The SCAD Savannah Film Festival audience really enjoyed seeing Savannah used as stand-ins for Cannes in the film and also seeing themselves on screen (there would be random outbursts during the screening).
Taurus
There are two films I’ve seen at the festival that have the potential to become a cult classic. The first is Bones and All and the second is Taurus. Written and directed by Tim Sutton, Taurus follows Colson Baker’s Cole as he loses his lucky crystal to a sex worker and spirals. That is the basic premise, but Cole also trespasses into a crime scene, gets into a silent fight with an ex (played by his real-life girlfriend Megan Fox), and does drugs with Ruby Rose (who looks like she auditioned to play the new Pinhead in Hellraiser).
This is a dark film, as the IMDB logline will tell you, but Baker plays Cole with some levity (I laughed each time someone asked him about a girl he didn’t know, and he repeatedly said, “Who?”). And surprisingly, it doesn’t feel forced. As Baker told me on the red carpet, some critics have said that it’s not much of a stretch for him to play this role, but maybe that’s okay. He’s comfortability is an asset, and look what stretching outside of your comfort zone can do for other musician-turned-actors.
The Whale
Darren Aronofsky has made some of the most memorable films of the last 20 years, including The Wrestler, Black Swan, and even the divisive Mother! There’s a comfort in watching an Aronofsky film because you know whatever he does, it’s going to be interesting, usually with an ending you won’t forget. The Whale is the first of his that doesn’t feel like an Aronofsky film. Maybe it’s because of the limitations of a one-room setting, maybe it’s working with someone in heavy prosthetics, but I kept wondering when it was going to feel like an Aronofsky film and it never does. That can be a good thing if the director does something different with risks that pay off, but other than depicting the ugliness of humans (and I mean that only in the emotional sense), I’m not sure what to take away from The Whale.

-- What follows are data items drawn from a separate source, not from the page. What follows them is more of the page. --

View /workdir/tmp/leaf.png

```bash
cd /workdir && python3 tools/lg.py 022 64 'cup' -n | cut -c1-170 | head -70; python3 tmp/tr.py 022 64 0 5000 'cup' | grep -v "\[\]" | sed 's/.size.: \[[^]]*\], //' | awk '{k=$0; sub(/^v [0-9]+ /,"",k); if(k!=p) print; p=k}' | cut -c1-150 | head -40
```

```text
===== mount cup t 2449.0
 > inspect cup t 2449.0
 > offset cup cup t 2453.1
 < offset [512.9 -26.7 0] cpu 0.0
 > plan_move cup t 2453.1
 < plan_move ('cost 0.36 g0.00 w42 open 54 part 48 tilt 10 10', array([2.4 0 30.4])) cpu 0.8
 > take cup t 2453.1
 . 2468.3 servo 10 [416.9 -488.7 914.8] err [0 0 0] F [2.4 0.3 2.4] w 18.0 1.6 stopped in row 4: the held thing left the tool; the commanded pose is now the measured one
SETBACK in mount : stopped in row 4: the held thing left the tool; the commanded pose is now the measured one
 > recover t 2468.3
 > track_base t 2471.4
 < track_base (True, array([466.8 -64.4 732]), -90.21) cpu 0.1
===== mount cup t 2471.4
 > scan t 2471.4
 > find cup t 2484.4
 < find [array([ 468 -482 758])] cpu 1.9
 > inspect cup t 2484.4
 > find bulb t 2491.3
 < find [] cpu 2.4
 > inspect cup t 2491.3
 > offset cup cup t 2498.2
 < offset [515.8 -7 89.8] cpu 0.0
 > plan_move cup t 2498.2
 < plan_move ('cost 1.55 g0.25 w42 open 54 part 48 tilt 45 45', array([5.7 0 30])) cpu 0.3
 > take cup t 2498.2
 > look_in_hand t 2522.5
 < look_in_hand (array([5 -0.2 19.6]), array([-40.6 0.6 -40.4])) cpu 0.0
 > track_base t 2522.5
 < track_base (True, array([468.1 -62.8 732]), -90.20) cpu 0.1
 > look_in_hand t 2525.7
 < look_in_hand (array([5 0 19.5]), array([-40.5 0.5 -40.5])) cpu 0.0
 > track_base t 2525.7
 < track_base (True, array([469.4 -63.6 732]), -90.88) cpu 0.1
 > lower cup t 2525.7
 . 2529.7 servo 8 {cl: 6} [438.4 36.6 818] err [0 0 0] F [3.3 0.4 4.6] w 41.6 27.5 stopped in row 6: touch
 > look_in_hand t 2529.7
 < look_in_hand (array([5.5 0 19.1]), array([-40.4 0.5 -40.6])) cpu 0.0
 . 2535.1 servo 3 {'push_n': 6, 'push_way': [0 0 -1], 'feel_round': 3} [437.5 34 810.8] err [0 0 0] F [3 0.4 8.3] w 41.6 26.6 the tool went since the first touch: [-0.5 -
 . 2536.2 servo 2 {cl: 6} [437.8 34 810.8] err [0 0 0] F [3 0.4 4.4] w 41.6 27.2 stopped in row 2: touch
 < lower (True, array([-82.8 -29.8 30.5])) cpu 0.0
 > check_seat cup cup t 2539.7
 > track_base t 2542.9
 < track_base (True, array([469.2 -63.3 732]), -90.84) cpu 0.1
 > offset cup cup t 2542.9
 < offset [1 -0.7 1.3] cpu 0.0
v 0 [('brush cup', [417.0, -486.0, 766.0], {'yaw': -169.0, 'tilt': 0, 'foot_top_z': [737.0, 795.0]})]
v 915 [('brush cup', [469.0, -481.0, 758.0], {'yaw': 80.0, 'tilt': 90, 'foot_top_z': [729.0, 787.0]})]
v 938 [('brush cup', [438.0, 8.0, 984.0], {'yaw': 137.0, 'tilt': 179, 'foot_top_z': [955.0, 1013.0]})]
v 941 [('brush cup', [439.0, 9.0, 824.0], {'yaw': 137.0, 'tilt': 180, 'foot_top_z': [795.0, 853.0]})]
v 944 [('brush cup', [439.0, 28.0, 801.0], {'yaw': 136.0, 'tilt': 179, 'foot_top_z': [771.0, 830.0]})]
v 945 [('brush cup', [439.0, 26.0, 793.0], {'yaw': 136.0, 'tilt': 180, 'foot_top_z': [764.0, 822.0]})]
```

The Whale stars Brendan Fraser as Charlie, a morbidly obese man who teaches writing to students online but turns off his computer camera so he never reveals what he looks like. Ten years prior, he left his wife Mary (Samantha Morton) and daughter Ellie (Sadie Sink) for the love of his life, Alan. When Alan passes away, his depression manifests itself in compulsive overeating which puts a strain on his body and the need for a caregiver in the form of Alan’s sister, Liz (Hong Chao).
Charlie wants to have a relationship with Ellie, so he agrees to write her school essays for her (and pay her!) in order to spend time with her. Even though Charlie constantly reiterates that his daughter is a good person, Ellie is not just an angry teenager; she is a sociopath. There’s never anything in the screenplay or Sink’s performance to suggest Ellie has an emotional center, which makes for an unearned finale. Brendan Fraser has always been a great actor and it’s great that he’s getting accolades, but I wish that I learned more about his character instead of his pain. Watching him binge-eat and get berated by his daughter over the course of a week is heartbreaking and too much to bear. If ever a film should come with a trigger warning, it’s The Whale.